Caution: Denosumab can lower serum calcium, which should be checked periodically.
Dental evaluation is recommended before starting Zometa or Xgeva, particularly if invasive dental procedure are anticipated. Both agents are associated with a type bone deterioration termed ‘osteonecrosis of the jaw’ (ONJ). Incidence figures vary.
In one study the 3-yr incidence of ONJ was 2.8 % in recipients of Zometa and increases with longer duration. A study on the long-term safety reported the incidence of ONJ in men taking one of these agents for >1 year to be 3.4% for Xgeva and 2% for Zometa. (Stopeck et. al., Supportive Care Cancer, 2016)
The Importance of Bone Protective Agents with mCRPC taking ADT Was Validated in Two clinical Trials:
Abiraterone (AA), enzalutamide (ENZ) and radium-223 are cornerstones in the treatment of mCRPC. Two clinical trials were designed to test if these androgen receptor blocking agents could be safely combined with radium-223.
The ERA223 trial studied AA/prednisone + rad-223 vs AA/prednisone + placebo in 805 men with mCRPC metastatic to bone.

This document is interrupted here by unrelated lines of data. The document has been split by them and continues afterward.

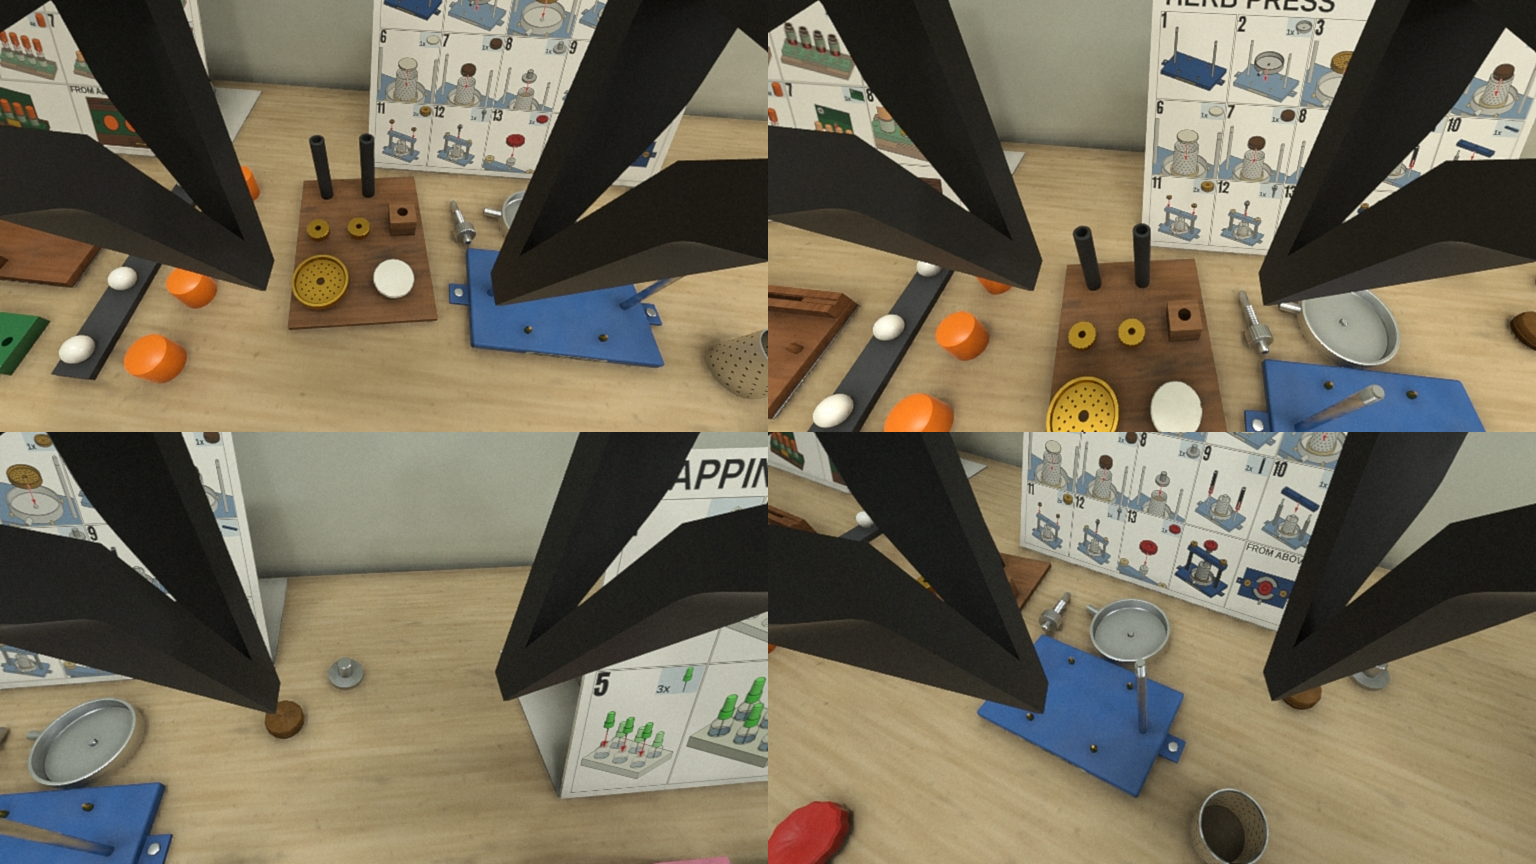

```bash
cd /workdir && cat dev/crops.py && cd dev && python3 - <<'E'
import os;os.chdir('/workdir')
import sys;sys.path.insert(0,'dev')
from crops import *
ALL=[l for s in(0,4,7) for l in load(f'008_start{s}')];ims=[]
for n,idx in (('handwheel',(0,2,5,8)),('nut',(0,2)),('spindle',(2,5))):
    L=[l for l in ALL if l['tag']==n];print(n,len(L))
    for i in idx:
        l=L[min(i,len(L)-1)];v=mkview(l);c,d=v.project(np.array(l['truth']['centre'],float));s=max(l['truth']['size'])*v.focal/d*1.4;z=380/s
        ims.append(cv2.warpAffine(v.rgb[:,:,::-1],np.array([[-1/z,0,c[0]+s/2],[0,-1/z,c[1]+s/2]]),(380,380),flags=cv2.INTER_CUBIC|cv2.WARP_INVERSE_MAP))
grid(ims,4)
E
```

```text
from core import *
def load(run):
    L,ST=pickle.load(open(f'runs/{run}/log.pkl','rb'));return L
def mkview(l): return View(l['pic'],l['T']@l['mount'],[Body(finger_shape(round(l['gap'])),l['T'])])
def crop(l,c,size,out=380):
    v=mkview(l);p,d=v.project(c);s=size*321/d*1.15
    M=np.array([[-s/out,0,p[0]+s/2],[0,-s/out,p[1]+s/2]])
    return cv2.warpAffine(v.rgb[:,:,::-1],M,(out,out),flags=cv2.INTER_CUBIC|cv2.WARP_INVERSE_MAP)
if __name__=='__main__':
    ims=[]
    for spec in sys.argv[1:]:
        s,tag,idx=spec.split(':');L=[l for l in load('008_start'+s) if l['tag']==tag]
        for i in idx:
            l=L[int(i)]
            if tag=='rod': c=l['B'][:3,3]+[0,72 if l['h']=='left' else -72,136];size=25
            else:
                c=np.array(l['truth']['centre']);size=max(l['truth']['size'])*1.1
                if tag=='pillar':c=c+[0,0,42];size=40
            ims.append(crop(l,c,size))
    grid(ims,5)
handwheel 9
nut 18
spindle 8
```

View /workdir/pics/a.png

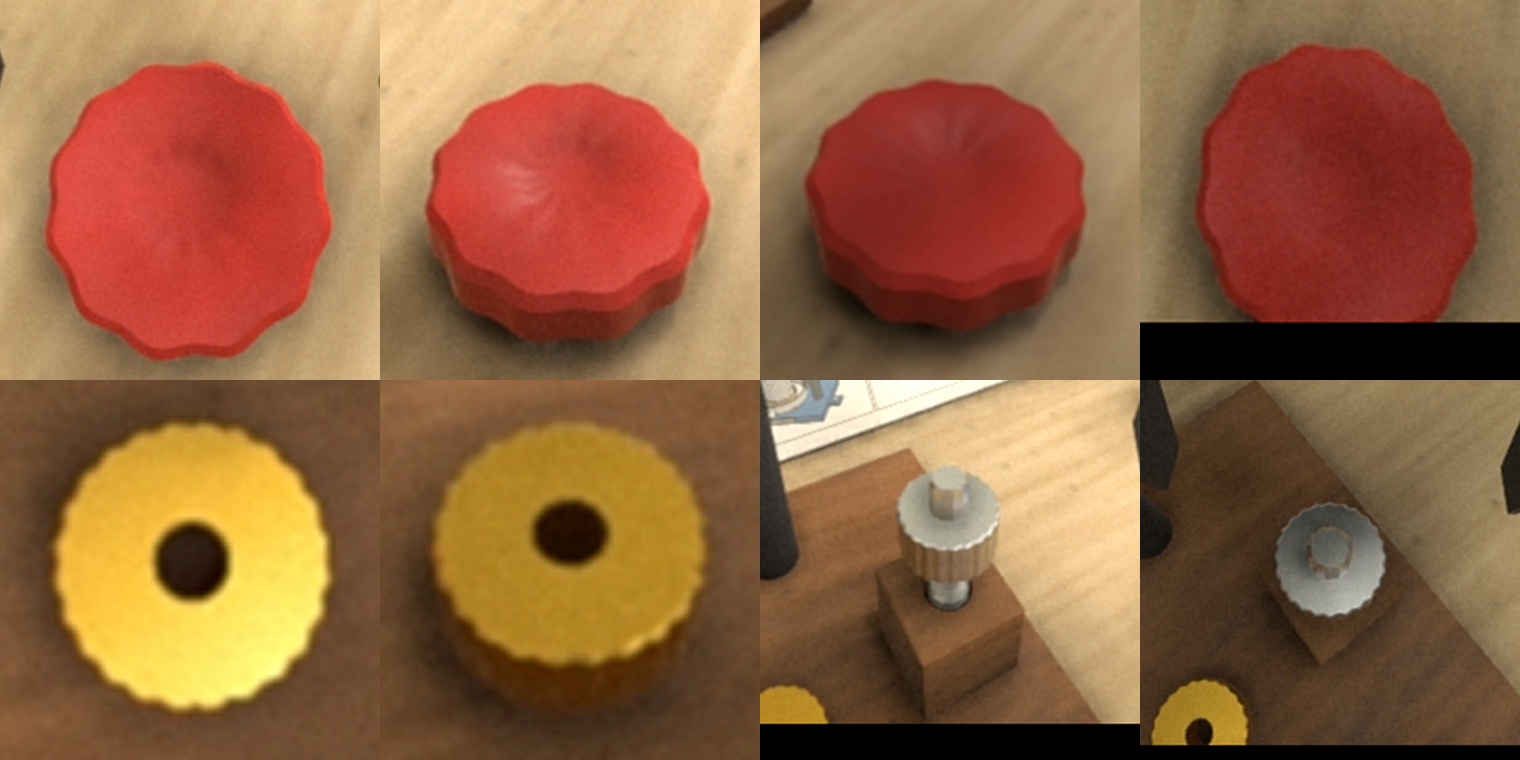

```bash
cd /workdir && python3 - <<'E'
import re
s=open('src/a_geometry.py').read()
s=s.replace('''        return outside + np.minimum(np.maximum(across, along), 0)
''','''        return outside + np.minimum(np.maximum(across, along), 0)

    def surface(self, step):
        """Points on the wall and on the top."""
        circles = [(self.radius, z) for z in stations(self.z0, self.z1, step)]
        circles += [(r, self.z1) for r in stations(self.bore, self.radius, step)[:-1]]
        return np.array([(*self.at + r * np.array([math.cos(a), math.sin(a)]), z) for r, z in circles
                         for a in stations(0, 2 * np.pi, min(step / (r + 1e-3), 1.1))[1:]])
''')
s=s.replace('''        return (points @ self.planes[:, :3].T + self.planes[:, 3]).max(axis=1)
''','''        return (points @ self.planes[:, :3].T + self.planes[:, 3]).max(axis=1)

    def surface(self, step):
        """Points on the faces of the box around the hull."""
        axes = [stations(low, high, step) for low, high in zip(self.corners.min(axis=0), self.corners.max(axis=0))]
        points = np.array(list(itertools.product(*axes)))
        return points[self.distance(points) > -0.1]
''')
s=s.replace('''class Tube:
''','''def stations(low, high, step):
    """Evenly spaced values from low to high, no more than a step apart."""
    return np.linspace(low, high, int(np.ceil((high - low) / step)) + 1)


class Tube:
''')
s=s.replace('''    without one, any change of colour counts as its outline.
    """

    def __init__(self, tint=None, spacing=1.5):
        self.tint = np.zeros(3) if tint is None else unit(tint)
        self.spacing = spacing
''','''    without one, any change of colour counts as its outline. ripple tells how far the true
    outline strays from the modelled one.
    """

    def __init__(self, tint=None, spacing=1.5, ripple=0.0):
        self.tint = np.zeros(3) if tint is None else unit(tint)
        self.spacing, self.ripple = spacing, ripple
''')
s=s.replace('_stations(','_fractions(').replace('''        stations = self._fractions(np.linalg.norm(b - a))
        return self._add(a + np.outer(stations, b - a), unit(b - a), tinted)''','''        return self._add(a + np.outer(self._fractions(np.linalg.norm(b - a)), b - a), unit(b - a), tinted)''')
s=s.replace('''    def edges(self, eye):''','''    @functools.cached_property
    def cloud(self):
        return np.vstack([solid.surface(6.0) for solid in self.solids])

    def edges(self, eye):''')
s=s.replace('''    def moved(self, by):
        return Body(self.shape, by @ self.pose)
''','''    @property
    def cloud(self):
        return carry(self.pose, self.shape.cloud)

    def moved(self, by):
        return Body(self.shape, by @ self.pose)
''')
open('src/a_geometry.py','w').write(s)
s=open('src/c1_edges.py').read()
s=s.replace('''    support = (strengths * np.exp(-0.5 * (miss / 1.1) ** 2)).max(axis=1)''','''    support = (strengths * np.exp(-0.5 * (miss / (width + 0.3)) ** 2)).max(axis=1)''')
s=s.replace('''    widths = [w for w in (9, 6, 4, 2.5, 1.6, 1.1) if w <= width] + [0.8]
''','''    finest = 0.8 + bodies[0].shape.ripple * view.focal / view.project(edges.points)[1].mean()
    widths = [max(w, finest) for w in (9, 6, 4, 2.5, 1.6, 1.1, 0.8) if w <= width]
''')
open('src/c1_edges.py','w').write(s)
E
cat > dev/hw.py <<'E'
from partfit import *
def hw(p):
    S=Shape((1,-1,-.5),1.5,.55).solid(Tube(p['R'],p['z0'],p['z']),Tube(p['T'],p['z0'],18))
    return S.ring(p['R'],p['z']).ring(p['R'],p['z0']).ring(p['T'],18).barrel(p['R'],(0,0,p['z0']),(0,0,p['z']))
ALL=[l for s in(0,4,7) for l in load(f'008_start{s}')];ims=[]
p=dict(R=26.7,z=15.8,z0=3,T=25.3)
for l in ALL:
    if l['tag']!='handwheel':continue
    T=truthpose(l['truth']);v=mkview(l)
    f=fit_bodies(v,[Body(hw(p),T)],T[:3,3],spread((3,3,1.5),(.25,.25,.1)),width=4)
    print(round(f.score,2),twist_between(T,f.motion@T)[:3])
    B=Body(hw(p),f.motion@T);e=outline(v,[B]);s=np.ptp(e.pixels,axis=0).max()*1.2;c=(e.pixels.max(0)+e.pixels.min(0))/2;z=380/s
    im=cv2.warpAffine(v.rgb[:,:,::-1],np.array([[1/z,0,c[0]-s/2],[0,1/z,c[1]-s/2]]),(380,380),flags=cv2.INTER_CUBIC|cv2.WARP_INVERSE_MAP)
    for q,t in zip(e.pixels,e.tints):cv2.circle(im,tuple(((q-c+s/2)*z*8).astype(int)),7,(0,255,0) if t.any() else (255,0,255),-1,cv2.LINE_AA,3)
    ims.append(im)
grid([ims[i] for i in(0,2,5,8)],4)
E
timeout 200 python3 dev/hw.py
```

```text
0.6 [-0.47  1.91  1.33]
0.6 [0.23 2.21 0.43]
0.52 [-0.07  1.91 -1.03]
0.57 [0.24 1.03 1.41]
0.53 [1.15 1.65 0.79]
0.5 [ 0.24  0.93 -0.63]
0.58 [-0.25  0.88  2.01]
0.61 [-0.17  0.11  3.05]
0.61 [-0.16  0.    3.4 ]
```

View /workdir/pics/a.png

This trial was stopped early because a fracture rate of 29% had occurred in the AA/Rad-223 arm vs in 11% for AA/placebo. However, data re-analysis revealed that only 40% of the men in the study had been taking Zometa or Xgeva.
With that in mind, a reexamination of the data found a marked reduction of the fracture rate in each arm for men taking one of the bone protective agents (BPA.) At his 2019 presentation at ASCO on the PEACE trial Dr. Tombal stated: “The [fracture] risk is almost completely abolished by mandatory continuous administration of bone protective agents starting at least 6 weeks before the first injection of radium-223 …”
Data from the PEACE trial (similar in schema to the ERA trial) illustrated the benefit of adding BPA to enzalutamide/Lupron in men with mCRPC. The use of BPA reduced fracture rate in the first 12 months to 0% for ENZ/Lupron compared to 13% in men not taking BPA. An inference based on similar data in PEACE trail suggests the same trend of reduced fracture rate would be seen by combining BPA with abiraterone/pred/Lupron.
BOTTOM LINE: This Commentary presents a straightforward message: treatment with Xgeva or Zometa substantially reduces fracture risk in men with mCRPC undergoing androgen deprivation.